Actually, they're practically the same movie and they're both quite good. Granted, one cost about $150,000 and the other probably spent that much on hair and makeup alone (from the looks of the film, the stars of "Once," Glen Hansard and Markéta Irglová, didn't even wear makeup). As a result, they look totally different as well: One was shot run-and-gun with a grainy DV camera on the streets of Dublin, while the other features a glamorous New York City buffed to a high-gloss shine. But both effectively evoke the same things: the cruel world of show business, the giddy thrill of creation, the redemptive power of music, and the beauty of artistic collaboration. And they both have their stars performing sparkling pop songs (admittedly, Grant and Barrymore didn't write theirs).

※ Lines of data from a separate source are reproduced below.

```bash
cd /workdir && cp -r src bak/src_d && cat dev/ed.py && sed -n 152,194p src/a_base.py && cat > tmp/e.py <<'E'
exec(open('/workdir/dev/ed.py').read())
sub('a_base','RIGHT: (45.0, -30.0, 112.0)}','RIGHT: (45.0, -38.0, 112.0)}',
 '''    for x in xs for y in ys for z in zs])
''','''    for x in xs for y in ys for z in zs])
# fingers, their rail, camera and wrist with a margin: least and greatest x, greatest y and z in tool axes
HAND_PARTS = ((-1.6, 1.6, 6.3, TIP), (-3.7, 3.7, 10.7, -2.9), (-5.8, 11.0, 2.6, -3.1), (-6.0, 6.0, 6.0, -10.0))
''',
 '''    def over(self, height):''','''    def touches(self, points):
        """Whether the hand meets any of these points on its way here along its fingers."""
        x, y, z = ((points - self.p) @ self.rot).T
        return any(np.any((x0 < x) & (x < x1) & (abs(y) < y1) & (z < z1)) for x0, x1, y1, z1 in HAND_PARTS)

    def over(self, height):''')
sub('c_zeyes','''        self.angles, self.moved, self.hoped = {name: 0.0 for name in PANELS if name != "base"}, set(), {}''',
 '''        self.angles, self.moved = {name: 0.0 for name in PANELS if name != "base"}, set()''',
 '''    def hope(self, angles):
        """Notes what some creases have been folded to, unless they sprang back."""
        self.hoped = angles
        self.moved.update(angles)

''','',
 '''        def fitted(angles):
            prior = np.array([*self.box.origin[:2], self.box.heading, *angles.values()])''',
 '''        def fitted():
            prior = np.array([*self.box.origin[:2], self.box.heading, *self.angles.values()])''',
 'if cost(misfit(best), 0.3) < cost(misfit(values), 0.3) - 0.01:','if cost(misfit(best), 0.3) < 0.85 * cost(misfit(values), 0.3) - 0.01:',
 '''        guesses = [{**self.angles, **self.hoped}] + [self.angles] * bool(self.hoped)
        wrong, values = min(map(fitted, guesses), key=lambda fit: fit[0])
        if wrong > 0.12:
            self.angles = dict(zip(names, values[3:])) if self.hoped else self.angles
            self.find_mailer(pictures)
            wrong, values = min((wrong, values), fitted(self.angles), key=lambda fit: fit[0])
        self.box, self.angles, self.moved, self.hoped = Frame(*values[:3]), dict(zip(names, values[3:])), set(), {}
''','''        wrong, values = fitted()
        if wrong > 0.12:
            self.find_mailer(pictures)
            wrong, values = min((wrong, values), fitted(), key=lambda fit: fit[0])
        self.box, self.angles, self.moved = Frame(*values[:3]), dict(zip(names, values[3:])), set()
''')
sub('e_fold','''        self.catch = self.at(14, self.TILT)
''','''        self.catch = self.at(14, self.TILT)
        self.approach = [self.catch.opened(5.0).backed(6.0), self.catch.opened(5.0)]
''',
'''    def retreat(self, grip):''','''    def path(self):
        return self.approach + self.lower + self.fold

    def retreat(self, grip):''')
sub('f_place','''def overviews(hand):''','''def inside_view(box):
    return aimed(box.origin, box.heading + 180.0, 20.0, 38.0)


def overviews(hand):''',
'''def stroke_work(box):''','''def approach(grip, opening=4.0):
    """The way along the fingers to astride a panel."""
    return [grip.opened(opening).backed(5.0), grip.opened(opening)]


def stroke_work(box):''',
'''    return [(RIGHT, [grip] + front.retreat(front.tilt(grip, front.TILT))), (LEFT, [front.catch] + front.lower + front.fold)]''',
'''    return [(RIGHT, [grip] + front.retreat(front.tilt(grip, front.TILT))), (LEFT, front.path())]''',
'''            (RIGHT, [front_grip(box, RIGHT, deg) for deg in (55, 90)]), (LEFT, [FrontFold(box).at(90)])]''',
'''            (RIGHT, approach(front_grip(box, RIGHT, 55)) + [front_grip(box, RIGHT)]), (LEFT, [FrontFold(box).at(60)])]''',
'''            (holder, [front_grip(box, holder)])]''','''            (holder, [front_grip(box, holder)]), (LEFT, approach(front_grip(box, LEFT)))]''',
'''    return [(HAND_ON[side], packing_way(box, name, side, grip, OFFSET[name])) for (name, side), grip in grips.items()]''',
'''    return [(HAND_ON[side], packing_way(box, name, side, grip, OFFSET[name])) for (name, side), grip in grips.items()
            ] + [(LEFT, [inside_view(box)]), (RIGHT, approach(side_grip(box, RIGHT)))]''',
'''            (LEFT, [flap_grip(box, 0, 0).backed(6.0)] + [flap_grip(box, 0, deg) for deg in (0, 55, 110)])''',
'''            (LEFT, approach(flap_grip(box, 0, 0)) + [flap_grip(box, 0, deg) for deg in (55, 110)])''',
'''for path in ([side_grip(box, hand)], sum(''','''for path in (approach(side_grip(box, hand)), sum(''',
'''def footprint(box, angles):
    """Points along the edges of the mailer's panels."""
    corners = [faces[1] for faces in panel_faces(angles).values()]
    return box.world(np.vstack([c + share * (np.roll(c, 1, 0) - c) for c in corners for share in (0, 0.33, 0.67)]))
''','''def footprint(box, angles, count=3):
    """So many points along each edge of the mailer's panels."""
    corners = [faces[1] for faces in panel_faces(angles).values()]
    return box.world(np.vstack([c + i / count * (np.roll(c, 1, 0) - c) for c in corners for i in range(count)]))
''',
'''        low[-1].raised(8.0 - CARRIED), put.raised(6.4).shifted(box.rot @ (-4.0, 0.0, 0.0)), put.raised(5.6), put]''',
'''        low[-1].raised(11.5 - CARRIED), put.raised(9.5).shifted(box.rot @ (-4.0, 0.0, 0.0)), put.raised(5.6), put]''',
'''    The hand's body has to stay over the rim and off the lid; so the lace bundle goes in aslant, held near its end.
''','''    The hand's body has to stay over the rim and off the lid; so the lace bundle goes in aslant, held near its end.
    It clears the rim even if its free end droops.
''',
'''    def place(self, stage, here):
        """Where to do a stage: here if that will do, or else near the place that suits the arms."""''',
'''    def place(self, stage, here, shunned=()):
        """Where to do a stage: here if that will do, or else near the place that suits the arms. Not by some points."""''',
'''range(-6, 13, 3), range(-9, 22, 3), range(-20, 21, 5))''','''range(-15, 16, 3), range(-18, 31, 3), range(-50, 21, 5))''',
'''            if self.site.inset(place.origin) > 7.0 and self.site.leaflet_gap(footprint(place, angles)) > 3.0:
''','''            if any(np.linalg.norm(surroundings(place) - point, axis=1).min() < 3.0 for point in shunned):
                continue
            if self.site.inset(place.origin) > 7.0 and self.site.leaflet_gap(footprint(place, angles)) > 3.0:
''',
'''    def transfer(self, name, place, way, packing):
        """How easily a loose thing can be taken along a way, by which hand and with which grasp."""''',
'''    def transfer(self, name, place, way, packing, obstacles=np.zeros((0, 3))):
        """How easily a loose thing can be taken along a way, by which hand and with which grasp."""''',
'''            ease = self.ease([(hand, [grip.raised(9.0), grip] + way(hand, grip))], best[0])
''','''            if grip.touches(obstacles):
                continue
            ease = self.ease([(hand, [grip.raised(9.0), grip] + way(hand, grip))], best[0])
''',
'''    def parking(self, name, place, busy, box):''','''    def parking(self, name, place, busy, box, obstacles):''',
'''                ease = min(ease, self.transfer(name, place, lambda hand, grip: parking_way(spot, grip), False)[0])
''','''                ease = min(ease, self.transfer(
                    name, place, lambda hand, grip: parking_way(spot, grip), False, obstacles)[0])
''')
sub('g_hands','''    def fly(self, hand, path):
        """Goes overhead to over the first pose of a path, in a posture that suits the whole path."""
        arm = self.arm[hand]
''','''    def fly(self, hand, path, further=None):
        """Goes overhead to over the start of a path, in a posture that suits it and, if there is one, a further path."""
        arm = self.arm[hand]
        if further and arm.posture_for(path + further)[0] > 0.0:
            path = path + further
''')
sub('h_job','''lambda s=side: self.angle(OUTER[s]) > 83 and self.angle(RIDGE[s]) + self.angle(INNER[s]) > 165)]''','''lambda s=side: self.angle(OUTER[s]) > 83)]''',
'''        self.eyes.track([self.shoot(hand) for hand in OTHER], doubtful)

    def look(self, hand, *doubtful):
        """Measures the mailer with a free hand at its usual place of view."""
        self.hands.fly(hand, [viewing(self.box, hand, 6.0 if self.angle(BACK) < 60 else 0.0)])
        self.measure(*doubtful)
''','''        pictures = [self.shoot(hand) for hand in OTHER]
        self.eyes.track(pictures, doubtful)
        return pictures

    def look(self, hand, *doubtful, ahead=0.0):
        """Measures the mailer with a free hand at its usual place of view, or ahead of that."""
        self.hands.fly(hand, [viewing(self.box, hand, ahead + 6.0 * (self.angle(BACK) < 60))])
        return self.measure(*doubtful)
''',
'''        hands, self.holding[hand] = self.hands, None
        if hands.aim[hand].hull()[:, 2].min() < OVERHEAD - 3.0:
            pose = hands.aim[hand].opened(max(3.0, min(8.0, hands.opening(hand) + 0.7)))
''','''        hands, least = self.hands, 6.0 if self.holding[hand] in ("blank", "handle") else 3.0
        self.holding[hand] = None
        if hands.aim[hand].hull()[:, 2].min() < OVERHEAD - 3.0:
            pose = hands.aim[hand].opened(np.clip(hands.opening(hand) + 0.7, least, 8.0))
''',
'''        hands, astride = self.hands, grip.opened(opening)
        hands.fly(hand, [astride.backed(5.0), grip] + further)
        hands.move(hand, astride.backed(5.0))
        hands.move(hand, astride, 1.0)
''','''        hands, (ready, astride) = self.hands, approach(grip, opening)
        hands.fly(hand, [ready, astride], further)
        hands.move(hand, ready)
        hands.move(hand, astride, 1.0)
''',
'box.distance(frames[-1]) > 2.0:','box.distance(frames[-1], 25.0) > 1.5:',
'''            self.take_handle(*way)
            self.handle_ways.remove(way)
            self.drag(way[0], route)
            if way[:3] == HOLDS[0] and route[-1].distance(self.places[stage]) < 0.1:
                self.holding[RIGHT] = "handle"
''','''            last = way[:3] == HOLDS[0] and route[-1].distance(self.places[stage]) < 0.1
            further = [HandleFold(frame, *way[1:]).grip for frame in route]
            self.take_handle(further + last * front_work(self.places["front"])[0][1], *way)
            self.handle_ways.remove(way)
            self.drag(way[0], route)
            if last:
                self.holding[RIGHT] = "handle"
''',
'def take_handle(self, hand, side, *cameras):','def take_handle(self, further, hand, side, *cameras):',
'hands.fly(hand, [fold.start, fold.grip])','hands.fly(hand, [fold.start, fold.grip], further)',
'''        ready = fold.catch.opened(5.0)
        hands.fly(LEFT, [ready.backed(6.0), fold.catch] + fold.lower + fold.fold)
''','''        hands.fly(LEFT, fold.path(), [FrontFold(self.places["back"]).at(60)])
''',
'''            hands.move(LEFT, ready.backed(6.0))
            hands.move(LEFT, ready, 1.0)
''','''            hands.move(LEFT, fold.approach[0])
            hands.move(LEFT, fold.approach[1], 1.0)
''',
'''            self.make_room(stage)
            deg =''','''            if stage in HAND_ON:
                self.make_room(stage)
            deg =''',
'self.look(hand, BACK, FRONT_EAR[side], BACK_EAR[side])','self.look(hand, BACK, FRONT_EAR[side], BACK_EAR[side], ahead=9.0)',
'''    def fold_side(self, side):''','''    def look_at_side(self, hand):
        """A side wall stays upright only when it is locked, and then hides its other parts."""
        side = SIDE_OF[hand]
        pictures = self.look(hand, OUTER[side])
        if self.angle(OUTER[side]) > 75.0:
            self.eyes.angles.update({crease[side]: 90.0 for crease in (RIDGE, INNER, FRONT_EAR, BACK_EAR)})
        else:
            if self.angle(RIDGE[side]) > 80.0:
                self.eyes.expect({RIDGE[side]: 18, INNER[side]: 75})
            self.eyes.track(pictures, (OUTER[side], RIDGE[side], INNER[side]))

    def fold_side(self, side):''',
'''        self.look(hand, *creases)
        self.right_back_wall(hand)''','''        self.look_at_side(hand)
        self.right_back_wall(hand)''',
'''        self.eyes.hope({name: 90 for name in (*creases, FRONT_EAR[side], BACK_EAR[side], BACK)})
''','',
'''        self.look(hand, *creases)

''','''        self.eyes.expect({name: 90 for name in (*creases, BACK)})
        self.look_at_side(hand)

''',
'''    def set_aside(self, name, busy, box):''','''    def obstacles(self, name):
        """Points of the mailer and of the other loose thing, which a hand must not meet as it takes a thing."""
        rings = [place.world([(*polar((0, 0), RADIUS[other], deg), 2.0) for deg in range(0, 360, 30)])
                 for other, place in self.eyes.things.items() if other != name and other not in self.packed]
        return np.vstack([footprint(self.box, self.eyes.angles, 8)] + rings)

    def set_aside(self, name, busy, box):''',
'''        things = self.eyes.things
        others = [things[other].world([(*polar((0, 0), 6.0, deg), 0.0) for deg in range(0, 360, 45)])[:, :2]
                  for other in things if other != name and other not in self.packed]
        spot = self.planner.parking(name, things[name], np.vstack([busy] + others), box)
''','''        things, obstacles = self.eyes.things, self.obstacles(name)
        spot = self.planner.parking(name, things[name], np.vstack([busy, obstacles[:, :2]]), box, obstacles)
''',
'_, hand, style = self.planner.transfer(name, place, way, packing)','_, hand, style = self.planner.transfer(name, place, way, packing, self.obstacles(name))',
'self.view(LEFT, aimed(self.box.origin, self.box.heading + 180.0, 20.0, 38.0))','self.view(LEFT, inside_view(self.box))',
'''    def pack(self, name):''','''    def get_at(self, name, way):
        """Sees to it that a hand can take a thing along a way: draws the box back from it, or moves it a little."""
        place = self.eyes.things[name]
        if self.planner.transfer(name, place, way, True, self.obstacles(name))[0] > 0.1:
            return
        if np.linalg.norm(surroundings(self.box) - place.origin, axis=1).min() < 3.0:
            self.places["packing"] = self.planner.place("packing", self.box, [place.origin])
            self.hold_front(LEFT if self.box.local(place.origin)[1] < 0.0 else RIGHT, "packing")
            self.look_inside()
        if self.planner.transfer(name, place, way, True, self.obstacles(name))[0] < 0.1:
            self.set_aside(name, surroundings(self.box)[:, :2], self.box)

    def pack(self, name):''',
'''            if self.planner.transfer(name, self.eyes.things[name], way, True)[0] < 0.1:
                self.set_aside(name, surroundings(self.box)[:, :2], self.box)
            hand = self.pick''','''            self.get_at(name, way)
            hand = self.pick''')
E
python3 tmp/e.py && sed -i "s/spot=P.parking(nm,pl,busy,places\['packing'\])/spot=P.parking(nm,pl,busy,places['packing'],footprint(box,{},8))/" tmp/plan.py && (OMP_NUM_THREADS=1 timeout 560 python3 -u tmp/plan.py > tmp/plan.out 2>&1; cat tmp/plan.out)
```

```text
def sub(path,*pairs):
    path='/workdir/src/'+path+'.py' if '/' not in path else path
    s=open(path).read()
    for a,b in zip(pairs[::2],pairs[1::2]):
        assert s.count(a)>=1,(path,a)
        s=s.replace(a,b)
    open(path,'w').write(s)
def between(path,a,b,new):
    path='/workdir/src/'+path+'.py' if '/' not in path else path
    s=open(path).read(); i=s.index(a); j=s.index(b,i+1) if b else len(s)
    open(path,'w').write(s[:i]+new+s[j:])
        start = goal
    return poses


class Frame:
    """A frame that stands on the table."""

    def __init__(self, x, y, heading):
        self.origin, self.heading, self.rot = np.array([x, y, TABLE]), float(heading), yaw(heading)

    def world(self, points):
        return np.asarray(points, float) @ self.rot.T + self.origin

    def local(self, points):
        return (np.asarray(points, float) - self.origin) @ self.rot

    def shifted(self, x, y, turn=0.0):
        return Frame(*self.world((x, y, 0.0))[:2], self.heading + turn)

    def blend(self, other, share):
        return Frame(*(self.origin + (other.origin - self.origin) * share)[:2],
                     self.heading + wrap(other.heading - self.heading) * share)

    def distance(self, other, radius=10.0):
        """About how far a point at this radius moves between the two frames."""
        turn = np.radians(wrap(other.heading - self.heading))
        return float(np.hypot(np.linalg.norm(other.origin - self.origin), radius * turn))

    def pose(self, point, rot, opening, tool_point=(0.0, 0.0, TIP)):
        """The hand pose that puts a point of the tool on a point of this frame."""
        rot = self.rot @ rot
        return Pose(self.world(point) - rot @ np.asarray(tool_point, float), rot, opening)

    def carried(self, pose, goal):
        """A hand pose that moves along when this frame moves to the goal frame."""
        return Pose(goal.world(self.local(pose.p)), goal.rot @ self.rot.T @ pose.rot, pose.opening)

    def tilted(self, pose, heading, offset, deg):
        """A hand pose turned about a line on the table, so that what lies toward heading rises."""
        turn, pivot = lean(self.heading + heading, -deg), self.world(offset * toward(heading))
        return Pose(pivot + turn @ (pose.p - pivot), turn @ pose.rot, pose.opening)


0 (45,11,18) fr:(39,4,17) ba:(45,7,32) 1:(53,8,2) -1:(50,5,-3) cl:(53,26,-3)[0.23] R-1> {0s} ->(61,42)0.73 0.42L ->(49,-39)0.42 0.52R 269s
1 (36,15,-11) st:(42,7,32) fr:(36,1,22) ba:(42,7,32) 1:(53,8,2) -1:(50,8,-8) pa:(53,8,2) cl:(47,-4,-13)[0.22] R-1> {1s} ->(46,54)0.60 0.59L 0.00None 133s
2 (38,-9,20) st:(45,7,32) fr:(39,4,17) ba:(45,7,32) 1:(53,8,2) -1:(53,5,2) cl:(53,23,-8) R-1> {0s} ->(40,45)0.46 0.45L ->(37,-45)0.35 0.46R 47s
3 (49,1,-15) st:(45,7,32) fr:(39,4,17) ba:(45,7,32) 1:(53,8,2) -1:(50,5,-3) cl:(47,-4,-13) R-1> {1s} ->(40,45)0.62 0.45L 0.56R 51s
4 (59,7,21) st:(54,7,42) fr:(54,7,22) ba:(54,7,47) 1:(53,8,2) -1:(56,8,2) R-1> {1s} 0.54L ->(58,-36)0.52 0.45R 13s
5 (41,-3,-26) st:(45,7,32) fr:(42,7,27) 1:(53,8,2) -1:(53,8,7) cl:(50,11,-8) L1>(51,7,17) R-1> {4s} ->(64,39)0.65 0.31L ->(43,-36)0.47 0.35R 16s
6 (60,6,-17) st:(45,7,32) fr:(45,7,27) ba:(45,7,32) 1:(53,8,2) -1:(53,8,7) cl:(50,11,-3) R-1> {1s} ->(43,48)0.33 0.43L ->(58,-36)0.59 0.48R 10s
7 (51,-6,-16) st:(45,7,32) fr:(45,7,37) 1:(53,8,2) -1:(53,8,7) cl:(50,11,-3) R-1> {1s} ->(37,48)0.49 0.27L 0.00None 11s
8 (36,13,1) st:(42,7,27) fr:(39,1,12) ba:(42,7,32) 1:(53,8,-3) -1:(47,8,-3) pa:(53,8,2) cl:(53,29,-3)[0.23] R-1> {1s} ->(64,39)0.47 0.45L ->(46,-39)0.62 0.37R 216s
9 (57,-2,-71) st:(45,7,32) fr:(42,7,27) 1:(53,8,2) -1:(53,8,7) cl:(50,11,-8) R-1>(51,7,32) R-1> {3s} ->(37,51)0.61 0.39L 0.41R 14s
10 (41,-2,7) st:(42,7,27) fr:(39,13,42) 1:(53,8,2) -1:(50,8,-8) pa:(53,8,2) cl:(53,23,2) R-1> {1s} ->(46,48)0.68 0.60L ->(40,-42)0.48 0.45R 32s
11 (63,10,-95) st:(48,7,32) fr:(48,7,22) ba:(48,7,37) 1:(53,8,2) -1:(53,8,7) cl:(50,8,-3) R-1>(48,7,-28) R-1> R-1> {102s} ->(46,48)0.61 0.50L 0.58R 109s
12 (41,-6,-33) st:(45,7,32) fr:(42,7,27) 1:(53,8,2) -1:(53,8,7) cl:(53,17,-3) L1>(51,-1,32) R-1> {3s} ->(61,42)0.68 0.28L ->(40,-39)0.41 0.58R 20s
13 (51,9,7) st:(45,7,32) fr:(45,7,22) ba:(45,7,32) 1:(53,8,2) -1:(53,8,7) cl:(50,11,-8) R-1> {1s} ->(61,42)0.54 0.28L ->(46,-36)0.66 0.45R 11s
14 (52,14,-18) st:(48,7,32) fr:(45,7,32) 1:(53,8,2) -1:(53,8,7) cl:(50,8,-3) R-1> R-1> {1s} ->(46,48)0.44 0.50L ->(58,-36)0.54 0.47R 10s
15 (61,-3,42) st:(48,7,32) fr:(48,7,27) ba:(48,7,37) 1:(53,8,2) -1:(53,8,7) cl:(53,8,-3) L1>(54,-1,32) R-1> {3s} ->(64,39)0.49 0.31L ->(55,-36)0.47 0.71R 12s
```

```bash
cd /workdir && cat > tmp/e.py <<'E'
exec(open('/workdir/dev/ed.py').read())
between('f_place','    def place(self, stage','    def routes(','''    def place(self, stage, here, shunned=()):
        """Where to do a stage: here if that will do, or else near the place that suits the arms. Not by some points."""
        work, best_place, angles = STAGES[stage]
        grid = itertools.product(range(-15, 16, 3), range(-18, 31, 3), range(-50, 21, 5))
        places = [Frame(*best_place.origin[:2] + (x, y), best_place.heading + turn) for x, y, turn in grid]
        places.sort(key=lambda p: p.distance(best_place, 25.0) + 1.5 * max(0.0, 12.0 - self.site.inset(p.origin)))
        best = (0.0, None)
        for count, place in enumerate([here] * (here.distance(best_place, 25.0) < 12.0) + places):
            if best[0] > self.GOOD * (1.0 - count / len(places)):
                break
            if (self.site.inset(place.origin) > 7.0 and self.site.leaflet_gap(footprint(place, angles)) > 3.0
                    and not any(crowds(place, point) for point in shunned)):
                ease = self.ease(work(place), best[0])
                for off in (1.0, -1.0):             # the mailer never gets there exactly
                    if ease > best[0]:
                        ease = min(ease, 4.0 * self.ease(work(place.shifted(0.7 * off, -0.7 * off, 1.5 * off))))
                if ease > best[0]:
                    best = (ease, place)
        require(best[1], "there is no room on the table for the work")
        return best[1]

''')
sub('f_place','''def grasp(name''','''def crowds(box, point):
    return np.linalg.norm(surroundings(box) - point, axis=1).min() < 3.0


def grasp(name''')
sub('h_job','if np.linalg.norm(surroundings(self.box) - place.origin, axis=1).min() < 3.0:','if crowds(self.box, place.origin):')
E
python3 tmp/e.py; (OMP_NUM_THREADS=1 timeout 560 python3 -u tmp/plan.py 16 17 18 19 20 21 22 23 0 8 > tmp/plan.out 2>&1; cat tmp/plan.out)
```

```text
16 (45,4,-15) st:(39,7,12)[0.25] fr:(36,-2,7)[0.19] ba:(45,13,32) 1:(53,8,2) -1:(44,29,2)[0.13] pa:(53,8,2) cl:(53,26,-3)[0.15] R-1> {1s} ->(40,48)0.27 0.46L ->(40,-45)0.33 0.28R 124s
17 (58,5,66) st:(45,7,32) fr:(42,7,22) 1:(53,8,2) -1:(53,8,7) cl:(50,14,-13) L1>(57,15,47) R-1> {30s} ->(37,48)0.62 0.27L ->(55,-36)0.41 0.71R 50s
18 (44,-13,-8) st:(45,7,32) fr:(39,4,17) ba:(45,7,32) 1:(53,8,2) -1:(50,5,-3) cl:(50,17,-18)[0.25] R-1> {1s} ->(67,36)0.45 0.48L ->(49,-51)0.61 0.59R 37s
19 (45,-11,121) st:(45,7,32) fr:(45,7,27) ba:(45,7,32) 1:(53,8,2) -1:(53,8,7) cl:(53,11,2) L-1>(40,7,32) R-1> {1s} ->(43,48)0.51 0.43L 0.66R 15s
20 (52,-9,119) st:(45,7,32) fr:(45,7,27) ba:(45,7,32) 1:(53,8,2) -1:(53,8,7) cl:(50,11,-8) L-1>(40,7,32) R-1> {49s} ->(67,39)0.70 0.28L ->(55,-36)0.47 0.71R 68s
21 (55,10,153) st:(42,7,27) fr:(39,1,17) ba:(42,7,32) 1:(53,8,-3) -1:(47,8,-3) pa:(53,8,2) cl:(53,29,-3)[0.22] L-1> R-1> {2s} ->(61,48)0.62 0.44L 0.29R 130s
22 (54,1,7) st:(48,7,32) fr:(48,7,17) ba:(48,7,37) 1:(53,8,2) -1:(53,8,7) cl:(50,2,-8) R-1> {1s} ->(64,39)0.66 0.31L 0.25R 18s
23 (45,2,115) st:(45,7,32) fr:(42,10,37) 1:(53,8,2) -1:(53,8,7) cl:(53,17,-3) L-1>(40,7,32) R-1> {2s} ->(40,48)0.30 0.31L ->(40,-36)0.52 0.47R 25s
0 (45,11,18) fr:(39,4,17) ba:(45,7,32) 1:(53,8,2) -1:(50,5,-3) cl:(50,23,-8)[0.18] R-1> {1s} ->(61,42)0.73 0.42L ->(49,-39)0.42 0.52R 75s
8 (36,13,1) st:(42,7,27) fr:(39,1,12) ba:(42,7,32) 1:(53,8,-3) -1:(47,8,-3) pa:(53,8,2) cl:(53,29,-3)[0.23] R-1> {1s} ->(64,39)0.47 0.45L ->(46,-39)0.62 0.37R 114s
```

It's just a shame that "Once" has garnered oodles of critical acclaim (and an Oscar for best original song) while "Music and Lyrics" has already been forgotten, another Hollywood product destined for the discount bin of movie history. It's maybe not as "arty" as its Irish cousin, but it's got just as much charm and quite a bit more humor. And if you can get that "Pop! Goes My Heart" song out of your head after you've seen it, you're a better man than I.
Great acting is a team effort: 2007 was a great year for memorable performances and, unfortunately, an even better year for fine performances that have been too quickly forgotten in the rush to shower their costars with accolades. I don't mean to diminish the achievements of Julie Christie in "Away From Her," Javier Bardem in "No Country for Old Men," or Daniel Day-Lewis in "There Will Be Blood" -- all deserved Oscar nominees and front-runners in their respective categories -- but rather to remind people that their accomplishments would not be possible without the outstanding but overlooked work by their respective costars Gordon Pinsent, Josh Brolin and Paul Dano.
In all three cases, the former do the Jon Lovitz-type "ACTING!" with big capital letters and an exclamation point: They suffer mental illness, they are brutal, charismatic murderers, they are flamboyant capitalists. But the latter arguably bear the more difficult roles: carving out more nuanced characters while trying not to get swallowed up by the whirlwind of disease, pageboy haircuts, and milkshakes. Their task is crucial but thankless: provide the audience a filter through which to view the other, larger-than-life characters, then let their costars bogart all the glory.
So kudos to these forgotten all-stars. If acting really is about reacting, then these guys gave the best performances of 2007.